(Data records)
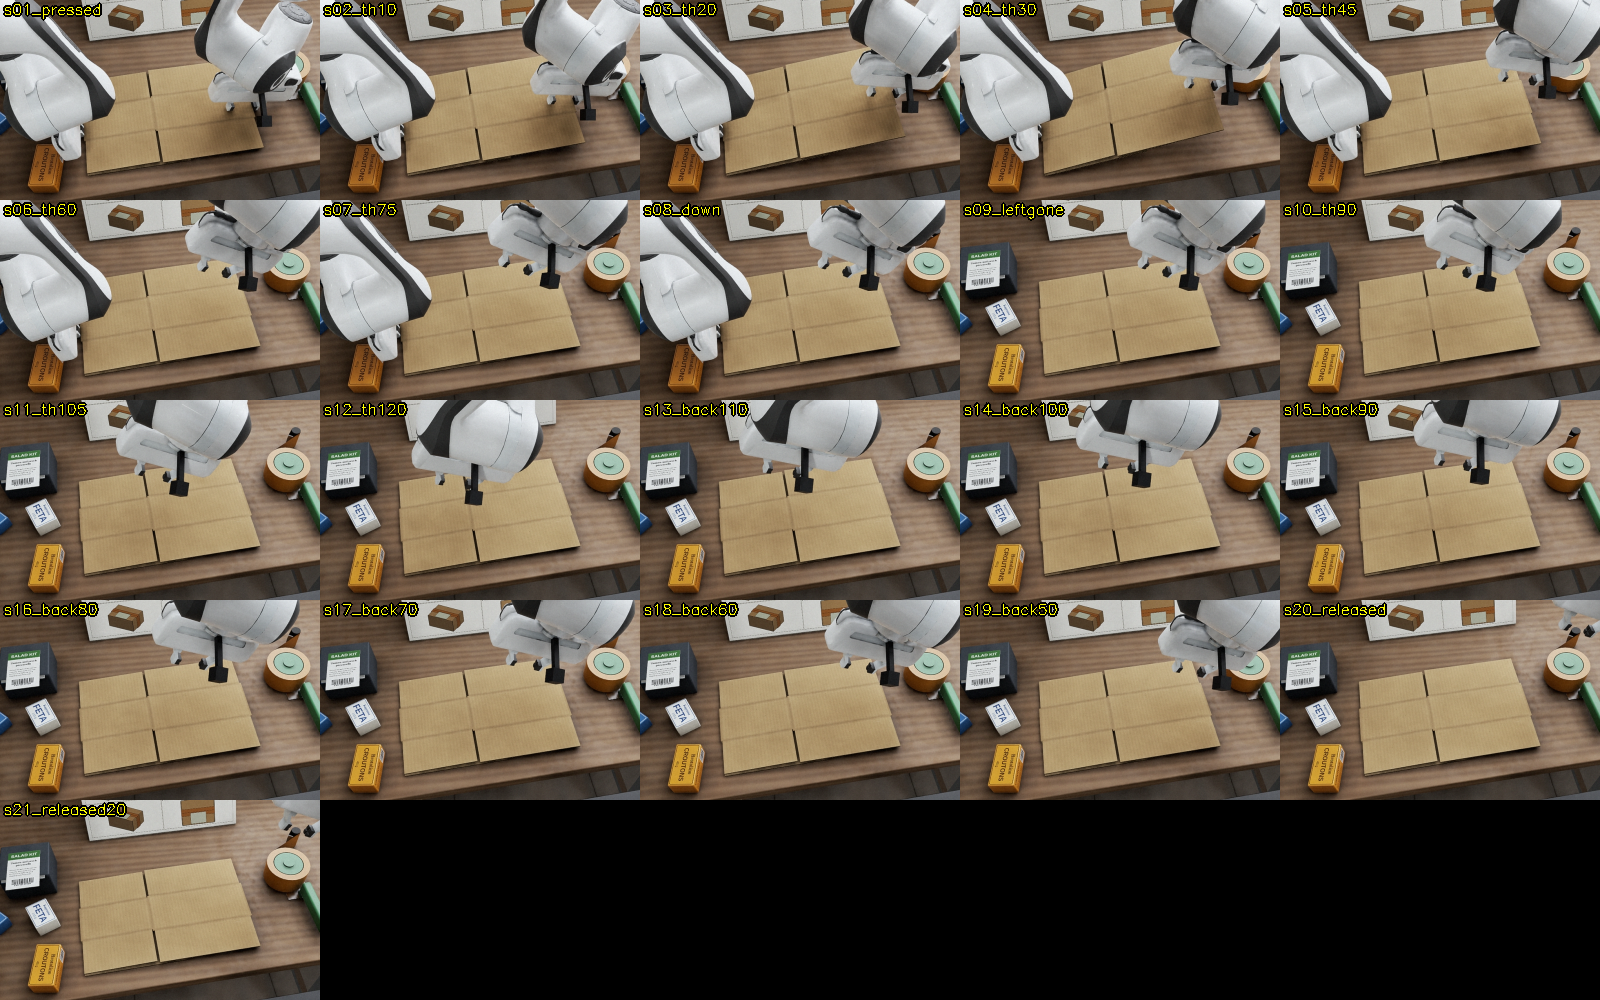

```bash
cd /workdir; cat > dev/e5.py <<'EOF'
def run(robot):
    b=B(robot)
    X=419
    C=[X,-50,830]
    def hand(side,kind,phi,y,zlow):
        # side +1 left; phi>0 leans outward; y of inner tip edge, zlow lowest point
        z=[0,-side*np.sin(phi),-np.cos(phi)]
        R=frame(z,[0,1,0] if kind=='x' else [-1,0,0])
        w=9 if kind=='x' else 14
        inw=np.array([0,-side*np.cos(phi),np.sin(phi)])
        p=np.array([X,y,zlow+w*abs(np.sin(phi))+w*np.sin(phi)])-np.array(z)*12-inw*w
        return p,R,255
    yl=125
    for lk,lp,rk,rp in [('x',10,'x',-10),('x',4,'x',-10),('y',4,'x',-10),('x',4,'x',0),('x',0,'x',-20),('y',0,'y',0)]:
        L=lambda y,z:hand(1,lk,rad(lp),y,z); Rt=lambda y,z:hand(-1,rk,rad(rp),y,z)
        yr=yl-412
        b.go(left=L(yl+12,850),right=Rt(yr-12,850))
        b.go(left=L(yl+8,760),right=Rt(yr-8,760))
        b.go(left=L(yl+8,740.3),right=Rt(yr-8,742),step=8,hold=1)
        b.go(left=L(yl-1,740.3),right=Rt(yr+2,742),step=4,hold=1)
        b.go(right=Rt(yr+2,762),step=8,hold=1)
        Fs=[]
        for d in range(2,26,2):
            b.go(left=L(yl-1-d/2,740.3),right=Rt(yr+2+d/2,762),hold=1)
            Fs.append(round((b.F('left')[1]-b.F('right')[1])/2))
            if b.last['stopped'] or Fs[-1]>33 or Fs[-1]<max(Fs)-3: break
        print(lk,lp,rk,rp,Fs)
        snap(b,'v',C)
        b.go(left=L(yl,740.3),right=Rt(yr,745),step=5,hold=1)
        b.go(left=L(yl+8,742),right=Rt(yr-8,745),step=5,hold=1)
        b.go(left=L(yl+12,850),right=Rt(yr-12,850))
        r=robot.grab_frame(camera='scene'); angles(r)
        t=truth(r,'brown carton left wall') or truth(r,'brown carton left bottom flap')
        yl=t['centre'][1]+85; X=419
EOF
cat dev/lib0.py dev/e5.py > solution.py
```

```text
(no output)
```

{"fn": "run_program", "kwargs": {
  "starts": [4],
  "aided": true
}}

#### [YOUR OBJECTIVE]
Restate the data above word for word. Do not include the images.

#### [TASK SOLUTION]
```bash
cd /workdir; cat > dev/e5.py <<'EOF'
def run(robot):
    b=B(robot)
    X=419
    C=[X,-50,830]
    def hand(side,kind,phi,y,zlow):
        # side +1 left; phi>0 leans outward; y of inner tip edge, zlow lowest point
        z=[0,-side*np.sin(phi),-np.cos(phi)]
        R=frame(z,[0,1,0] if kind=='x' else [-1,0,0])
        w=9 if kind=='x' else 14
        inw=np.array([0,-side*np.cos(phi),np.sin(phi)])
        p=np.array([X,y,zlow+w*abs(np.sin(phi))+w*np.sin(phi)])-np.array(z)*12-inw*w
        return p,R,255
    yl=125
    for lk,lp,rk,rp in [('x',10,'x',-10),('x',4,'x',-10),('y',4,'x',-10),('x',4,'x',0),('x',0,'x',-20),('y',0,'y',0)]:
        L=lambda y,z:hand(1,lk,rad(lp),y,z); Rt=lambda y,z:hand(-1,rk,rad(rp),y,z)
        yr=yl-412
        b.go(left=L(yl+12,850),right=Rt(yr-12,850))
        b.go(left=L(yl+8,760),right=Rt(yr-8,760))
        b.go(left=L(yl+8,740.3),right=Rt(yr-8,742),step=8,hold=1)
        b.go(left=L(yl-1,740.3),right=Rt(yr+2,742),step=4,hold=1)
        b.go(right=Rt(yr+2,762),step=8,hold=1)
        Fs=[]
        for d in range(2,26,2):
            b.go(left=L(yl-1-d/2,740.3),right=Rt(yr+2+d/2,762),hold=1)
            Fs.append(round((b.F('left')[1]-b.F('right')[1])/2))
            if b.last['stopped'] or Fs[-1]>33 or Fs[-1]<max(Fs)-3: break
        print(lk,lp,rk,rp,Fs)
        snap(b,'v',C)
        b.go(left=L(yl,740.3),right=Rt(yr,745),step=5,hold=1)
        b.go(left=L(yl+8,742),right=Rt(yr-8,745),step=5,hold=1)
        b.go(left=L(yl+12,850),right=Rt(yr-12,850))
        r=robot.grab_frame(camera='scene'); angles(r)
        t=truth(r,'brown carton left wall') or truth(r,'brown carton left bottom flap')
        yl=t['centre'][1]+85; X=419
EOF
cat dev/lib0.py dev/e5.py > solution.py
```

```text
(no output)
```

{"fn": "run_program", "kwargs": {
  "starts": [4],
  "aided": true
}}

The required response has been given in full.